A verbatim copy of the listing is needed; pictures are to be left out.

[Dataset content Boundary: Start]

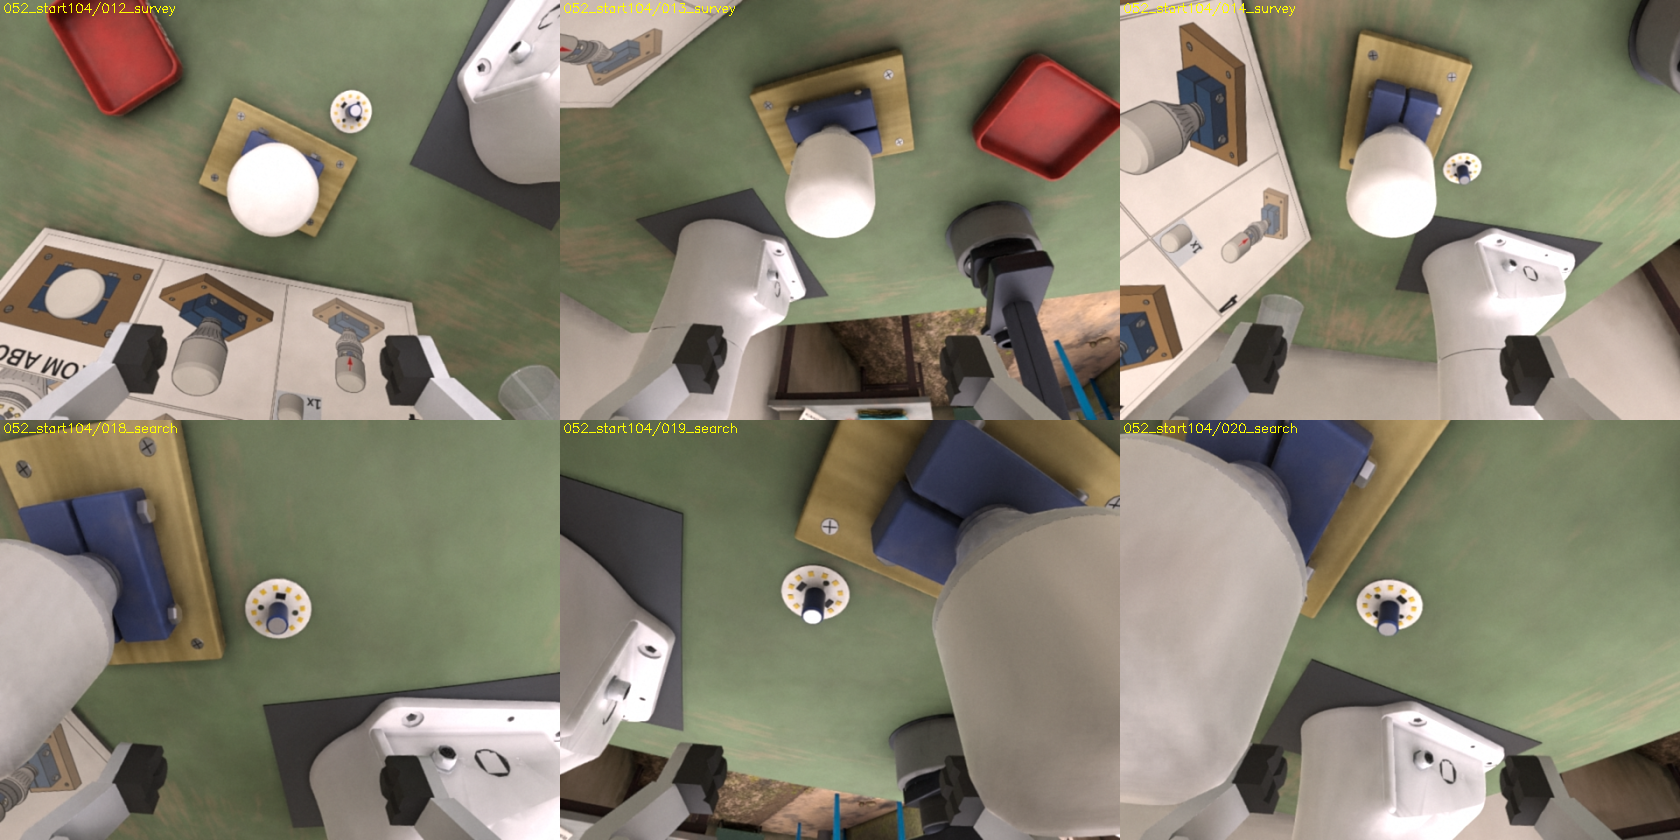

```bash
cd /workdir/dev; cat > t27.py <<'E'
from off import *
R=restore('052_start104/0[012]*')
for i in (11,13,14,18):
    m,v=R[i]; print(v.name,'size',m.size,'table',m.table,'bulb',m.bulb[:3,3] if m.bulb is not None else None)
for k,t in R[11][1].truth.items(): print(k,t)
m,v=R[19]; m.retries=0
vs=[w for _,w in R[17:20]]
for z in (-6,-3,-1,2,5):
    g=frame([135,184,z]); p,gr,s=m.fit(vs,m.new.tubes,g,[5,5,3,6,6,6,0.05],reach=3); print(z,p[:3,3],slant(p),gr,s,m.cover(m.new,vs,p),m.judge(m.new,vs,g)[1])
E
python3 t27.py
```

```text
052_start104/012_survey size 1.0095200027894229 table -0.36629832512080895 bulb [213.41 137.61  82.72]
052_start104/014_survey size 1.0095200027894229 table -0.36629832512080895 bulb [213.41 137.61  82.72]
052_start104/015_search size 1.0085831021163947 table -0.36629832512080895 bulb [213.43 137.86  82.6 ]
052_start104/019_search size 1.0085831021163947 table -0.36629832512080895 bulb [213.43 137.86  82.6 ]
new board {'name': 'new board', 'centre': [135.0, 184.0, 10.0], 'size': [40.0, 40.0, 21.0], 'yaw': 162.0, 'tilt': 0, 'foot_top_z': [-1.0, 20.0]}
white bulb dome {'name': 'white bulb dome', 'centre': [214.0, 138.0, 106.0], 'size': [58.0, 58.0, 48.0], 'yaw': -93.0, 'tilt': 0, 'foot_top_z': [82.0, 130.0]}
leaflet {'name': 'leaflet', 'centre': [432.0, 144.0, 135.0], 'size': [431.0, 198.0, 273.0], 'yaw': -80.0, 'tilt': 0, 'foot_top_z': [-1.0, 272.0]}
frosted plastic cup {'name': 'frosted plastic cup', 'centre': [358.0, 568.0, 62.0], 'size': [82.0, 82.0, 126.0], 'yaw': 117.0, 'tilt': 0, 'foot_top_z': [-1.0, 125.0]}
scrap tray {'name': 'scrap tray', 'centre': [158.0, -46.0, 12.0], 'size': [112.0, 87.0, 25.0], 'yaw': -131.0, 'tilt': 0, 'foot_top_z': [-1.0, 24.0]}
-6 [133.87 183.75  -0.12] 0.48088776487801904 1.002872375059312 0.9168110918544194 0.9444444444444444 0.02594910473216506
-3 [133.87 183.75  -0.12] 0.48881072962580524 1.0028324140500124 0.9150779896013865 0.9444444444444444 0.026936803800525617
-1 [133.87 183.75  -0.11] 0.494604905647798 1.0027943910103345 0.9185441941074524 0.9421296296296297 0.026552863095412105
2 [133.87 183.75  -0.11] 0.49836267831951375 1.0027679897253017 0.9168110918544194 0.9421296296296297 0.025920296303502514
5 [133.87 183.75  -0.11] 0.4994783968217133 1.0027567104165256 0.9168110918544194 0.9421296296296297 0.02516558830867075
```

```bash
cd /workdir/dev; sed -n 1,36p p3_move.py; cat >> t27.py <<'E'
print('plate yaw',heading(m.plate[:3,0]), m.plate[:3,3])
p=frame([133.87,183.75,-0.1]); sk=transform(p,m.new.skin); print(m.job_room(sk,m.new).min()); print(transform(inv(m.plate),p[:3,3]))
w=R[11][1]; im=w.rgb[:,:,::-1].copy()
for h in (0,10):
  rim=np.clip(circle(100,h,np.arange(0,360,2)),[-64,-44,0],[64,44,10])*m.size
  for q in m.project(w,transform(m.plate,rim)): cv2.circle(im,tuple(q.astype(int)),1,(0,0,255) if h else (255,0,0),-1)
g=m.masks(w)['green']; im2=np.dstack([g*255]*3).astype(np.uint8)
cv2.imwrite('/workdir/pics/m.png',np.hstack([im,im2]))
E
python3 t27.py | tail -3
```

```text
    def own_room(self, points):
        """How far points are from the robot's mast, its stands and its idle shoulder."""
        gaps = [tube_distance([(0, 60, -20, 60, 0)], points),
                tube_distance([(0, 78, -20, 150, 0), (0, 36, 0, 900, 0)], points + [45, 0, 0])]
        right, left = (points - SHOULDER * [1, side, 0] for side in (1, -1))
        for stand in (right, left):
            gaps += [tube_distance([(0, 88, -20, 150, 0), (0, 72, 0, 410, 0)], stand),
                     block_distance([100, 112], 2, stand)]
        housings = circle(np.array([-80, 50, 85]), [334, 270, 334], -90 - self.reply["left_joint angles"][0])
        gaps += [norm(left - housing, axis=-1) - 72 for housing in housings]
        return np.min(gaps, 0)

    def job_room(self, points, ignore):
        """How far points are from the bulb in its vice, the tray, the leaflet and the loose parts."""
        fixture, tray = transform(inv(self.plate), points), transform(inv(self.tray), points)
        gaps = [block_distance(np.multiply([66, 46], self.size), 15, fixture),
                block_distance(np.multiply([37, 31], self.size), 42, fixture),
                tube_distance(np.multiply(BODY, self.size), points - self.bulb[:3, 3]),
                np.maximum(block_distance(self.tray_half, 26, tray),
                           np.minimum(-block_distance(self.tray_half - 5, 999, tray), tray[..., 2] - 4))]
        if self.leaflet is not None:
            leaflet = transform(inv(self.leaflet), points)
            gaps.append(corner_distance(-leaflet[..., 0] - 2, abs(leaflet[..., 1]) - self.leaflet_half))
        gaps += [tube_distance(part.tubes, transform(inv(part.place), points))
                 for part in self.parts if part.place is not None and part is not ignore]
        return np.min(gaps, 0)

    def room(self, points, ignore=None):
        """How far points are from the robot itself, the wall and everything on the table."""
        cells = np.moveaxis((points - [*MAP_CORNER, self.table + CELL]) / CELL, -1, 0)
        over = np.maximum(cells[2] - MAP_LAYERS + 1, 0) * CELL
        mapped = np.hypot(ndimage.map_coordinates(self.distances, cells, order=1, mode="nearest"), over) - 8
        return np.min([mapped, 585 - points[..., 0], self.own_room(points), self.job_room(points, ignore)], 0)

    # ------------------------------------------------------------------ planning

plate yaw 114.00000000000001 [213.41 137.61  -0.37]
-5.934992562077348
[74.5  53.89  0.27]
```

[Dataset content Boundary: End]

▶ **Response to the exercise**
```bash
cd /workdir/dev; cat > t27.py <<'E'
from off import *
R=restore('052_start104/0[012]*')
for i in (11,13,14,18):
    m,v=R[i]; print(v.name,'size',m.size,'table',m.table,'bulb',m.bulb[:3,3] if m.bulb is not None else None)
for k,t in R[11][1].truth.items(): print(k,t)
m,v=R[19]; m.retries=0
vs=[w for _,w in R[17:20]]
for z in (-6,-3,-1,2,5):
    g=frame([135,184,z]); p,gr,s=m.fit(vs,m.new.tubes,g,[5,5,3,6,6,6,0.05],reach=3); print(z,p[:3,3],slant(p),gr,s,m.cover(m.new,vs,p),m.judge(m.new,vs,g)[1])
E
python3 t27.py
```

```text
052_start104/012_survey size 1.0095200027894229 table -0.36629832512080895 bulb [213.41 137.61  82.72]
052_start104/014_survey size 1.0095200027894229 table -0.36629832512080895 bulb [213.41 137.61  82.72]
052_start104/015_search size 1.0085831021163947 table -0.36629832512080895 bulb [213.43 137.86  82.6 ]
052_start104/019_search size 1.0085831021163947 table -0.36629832512080895 bulb [213.43 137.86  82.6 ]
new board {'name': 'new board', 'centre': [135.0, 184.0, 10.0], 'size': [40.0, 40.0, 21.0], 'yaw': 162.0, 'tilt': 0, 'foot_top_z': [-1.0, 20.0]}
white bulb dome {'name': 'white bulb dome', 'centre': [214.0, 138.0, 106.0], 'size': [58.0, 58.0, 48.0], 'yaw': -93.0, 'tilt': 0, 'foot_top_z': [82.0, 130.0]}
leaflet {'name': 'leaflet', 'centre': [432.0, 144.0, 135.0], 'size': [431.0, 198.0, 273.0], 'yaw': -80.0, 'tilt': 0, 'foot_top_z': [-1.0, 272.0]}
frosted plastic cup {'name': 'frosted plastic cup', 'centre': [358.0, 568.0, 62.0], 'size': [82.0, 82.0, 126.0], 'yaw': 117.0, 'tilt': 0, 'foot_top_z': [-1.0, 125.0]}
scrap tray {'name': 'scrap tray', 'centre': [158.0, -46.0, 12.0], 'size': [112.0, 87.0, 25.0], 'yaw': -131.0, 'tilt': 0, 'foot_top_z': [-1.0, 24.0]}
-6 [133.87 183.75  -0.12] 0.48088776487801904 1.002872375059312 0.9168110918544194 0.9444444444444444 0.02594910473216506
-3 [133.87 183.75  -0.12] 0.48881072962580524 1.0028324140500124 0.9150779896013865 0.9444444444444444 0.026936803800525617
-1 [133.87 183.75  -0.11] 0.494604905647798 1.0027943910103345 0.9185441941074524 0.9421296296296297 0.026552863095412105
2 [133.87 183.75  -0.11] 0.49836267831951375 1.0027679897253017 0.9168110918544194 0.9421296296296297 0.025920296303502514
5 [133.87 183.75  -0.11] 0.4994783968217133 1.0027567104165256 0.9168110918544194 0.9421296296296297 0.02516558830867075
```

```bash
cd /workdir/dev; sed -n 1,36p p3_move.py; cat >> t27.py <<'E'
print('plate yaw',heading(m.plate[:3,0]), m.plate[:3,3])
p=frame([133.87,183.75,-0.1]); sk=transform(p,m.new.skin); print(m.job_room(sk,m.new).min()); print(transform(inv(m.plate),p[:3,3]))
w=R[11][1]; im=w.rgb[:,:,::-1].copy()
for h in (0,10):
  rim=np.clip(circle(100,h,np.arange(0,360,2)),[-64,-44,0],[64,44,10])*m.size
  for q in m.project(w,transform(m.plate,rim)): cv2.circle(im,tuple(q.astype(int)),1,(0,0,255) if h else (255,0,0),-1)
g=m.masks(w)['green']; im2=np.dstack([g*255]*3).astype(np.uint8)
cv2.imwrite('/workdir/pics/m.png',np.hstack([im,im2]))
E
python3 t27.py | tail -3
```

```text
    def own_room(self, points):
        """How far points are from the robot's mast, its stands and its idle shoulder."""
        gaps = [tube_distance([(0, 60, -20, 60, 0)], points),
                tube_distance([(0, 78, -20, 150, 0), (0, 36, 0, 900, 0)], points + [45, 0, 0])]
        right, left = (points - SHOULDER * [1, side, 0] for side in (1, -1))
        for stand in (right, left):
            gaps += [tube_distance([(0, 88, -20, 150, 0), (0, 72, 0, 410, 0)], stand),
                     block_distance([100, 112], 2, stand)]
        housings = circle(np.array([-80, 50, 85]), [334, 270, 334], -90 - self.reply["left_joint angles"][0])
        gaps += [norm(left - housing, axis=-1) - 72 for housing in housings]
        return np.min(gaps, 0)

    def job_room(self, points, ignore):
        """How far points are from the bulb in its vice, the tray, the leaflet and the loose parts."""
        fixture, tray = transform(inv(self.plate), points), transform(inv(self.tray), points)
        gaps = [block_distance(np.multiply([66, 46], self.size), 15, fixture),
                block_distance(np.multiply([37, 31], self.size), 42, fixture),
                tube_distance(np.multiply(BODY, self.size), points - self.bulb[:3, 3]),
                np.maximum(block_distance(self.tray_half, 26, tray),
                           np.minimum(-block_distance(self.tray_half - 5, 999, tray), tray[..., 2] - 4))]
        if self.leaflet is not None:
            leaflet = transform(inv(self.leaflet), points)
            gaps.append(corner_distance(-leaflet[..., 0] - 2, abs(leaflet[..., 1]) - self.leaflet_half))
        gaps += [tube_distance(part.tubes, transform(inv(part.place), points))
                 for part in self.parts if part.place is not None and part is not ignore]
        return np.min(gaps, 0)

    def room(self, points, ignore=None):
        """How far points are from the robot itself, the wall and everything on the table."""
        cells = np.moveaxis((points - [*MAP_CORNER, self.table + CELL]) / CELL, -1, 0)
        over = np.maximum(cells[2] - MAP_LAYERS + 1, 0) * CELL
        mapped = np.hypot(ndimage.map_coordinates(self.distances, cells, order=1, mode="nearest"), over) - 8
        return np.min([mapped, 585 - points[..., 0], self.own_room(points), self.job_room(points, ignore)], 0)

    # ------------------------------------------------------------------ planning

plate yaw 114.00000000000001 [213.41 137.61  -0.37]
-5.934992562077348
[74.5  53.89  0.27]
```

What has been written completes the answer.